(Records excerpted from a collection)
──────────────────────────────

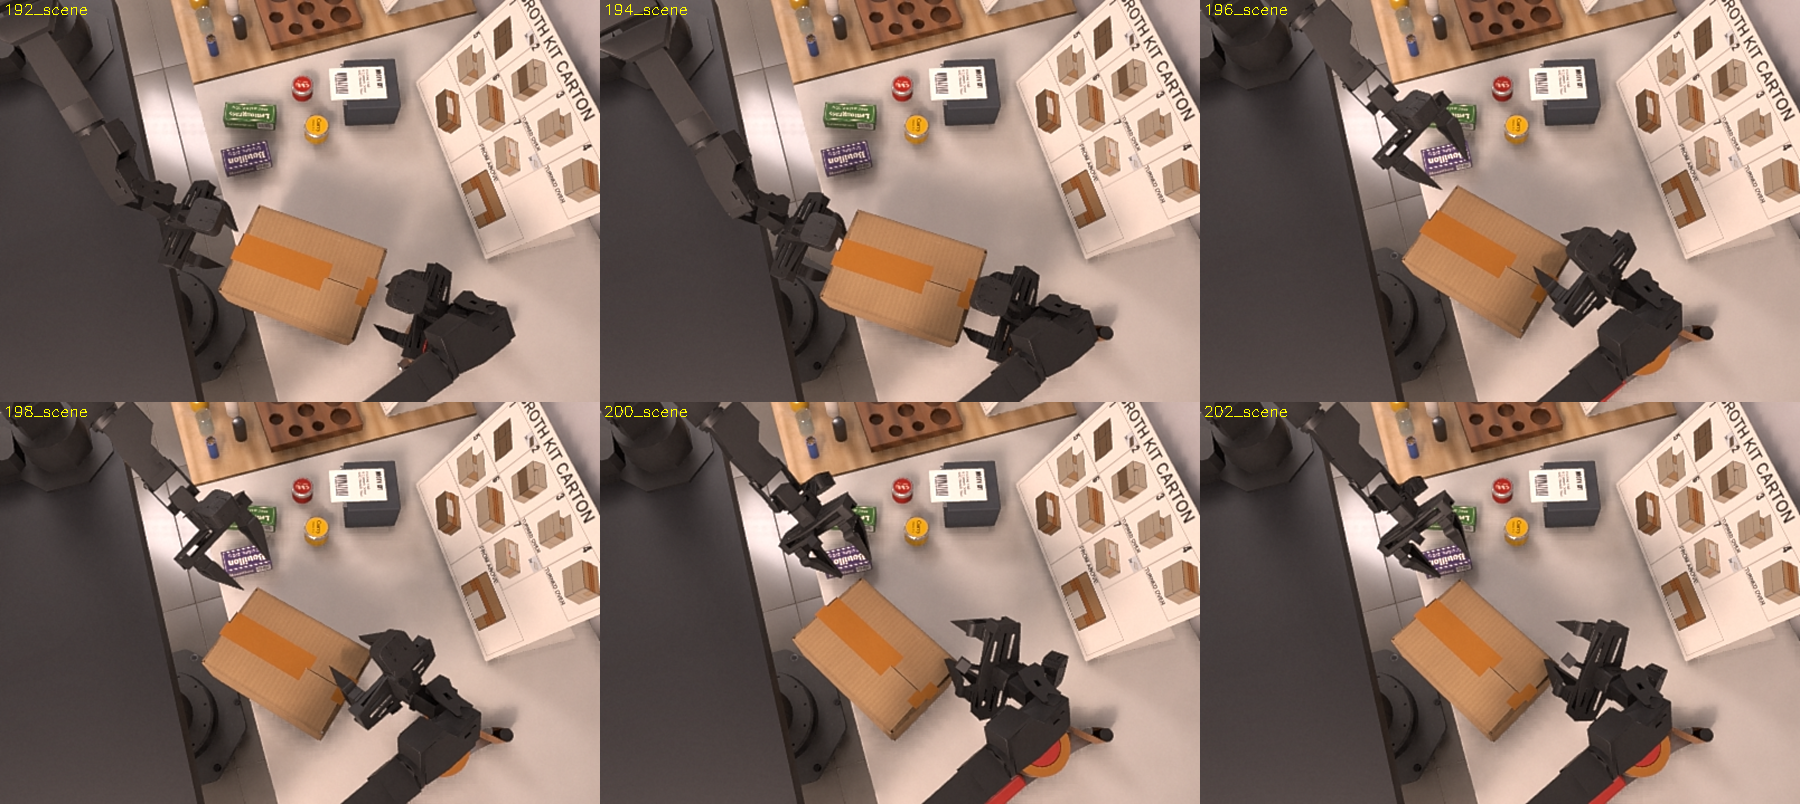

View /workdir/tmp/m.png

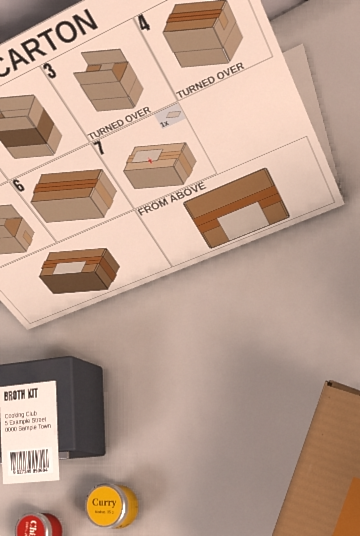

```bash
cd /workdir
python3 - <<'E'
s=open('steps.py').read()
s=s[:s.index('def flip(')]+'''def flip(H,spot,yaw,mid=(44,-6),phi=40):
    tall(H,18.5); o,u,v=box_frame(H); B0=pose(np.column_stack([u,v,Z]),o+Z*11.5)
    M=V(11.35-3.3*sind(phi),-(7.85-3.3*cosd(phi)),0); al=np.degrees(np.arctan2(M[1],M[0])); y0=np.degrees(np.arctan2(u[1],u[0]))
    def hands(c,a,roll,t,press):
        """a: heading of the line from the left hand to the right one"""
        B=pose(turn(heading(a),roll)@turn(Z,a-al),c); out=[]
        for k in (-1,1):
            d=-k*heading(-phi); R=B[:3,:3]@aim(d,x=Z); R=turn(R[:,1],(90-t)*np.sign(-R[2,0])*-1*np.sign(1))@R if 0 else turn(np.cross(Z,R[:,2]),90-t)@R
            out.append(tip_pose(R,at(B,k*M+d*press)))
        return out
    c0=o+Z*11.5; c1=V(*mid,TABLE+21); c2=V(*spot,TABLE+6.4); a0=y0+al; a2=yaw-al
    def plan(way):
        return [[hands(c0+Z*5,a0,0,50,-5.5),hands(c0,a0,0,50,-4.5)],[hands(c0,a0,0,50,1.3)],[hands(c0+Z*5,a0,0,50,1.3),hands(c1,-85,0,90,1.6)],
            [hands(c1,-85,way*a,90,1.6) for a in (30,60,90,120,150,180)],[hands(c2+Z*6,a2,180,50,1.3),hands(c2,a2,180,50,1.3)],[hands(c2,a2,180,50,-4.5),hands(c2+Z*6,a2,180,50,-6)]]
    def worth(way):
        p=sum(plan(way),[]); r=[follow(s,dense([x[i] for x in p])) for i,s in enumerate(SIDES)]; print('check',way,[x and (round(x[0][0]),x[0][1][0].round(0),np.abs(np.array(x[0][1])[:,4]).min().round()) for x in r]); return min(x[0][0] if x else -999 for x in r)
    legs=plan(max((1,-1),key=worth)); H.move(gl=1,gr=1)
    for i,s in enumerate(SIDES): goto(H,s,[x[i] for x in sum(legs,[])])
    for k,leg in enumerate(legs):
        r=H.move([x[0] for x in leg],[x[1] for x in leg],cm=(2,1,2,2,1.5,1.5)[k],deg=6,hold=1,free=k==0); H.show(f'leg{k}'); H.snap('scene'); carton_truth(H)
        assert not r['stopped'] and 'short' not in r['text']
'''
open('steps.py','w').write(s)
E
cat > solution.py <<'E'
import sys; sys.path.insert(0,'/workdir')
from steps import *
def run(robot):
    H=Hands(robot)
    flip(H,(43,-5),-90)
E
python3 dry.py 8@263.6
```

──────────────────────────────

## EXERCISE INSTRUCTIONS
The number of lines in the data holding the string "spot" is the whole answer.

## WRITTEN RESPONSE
2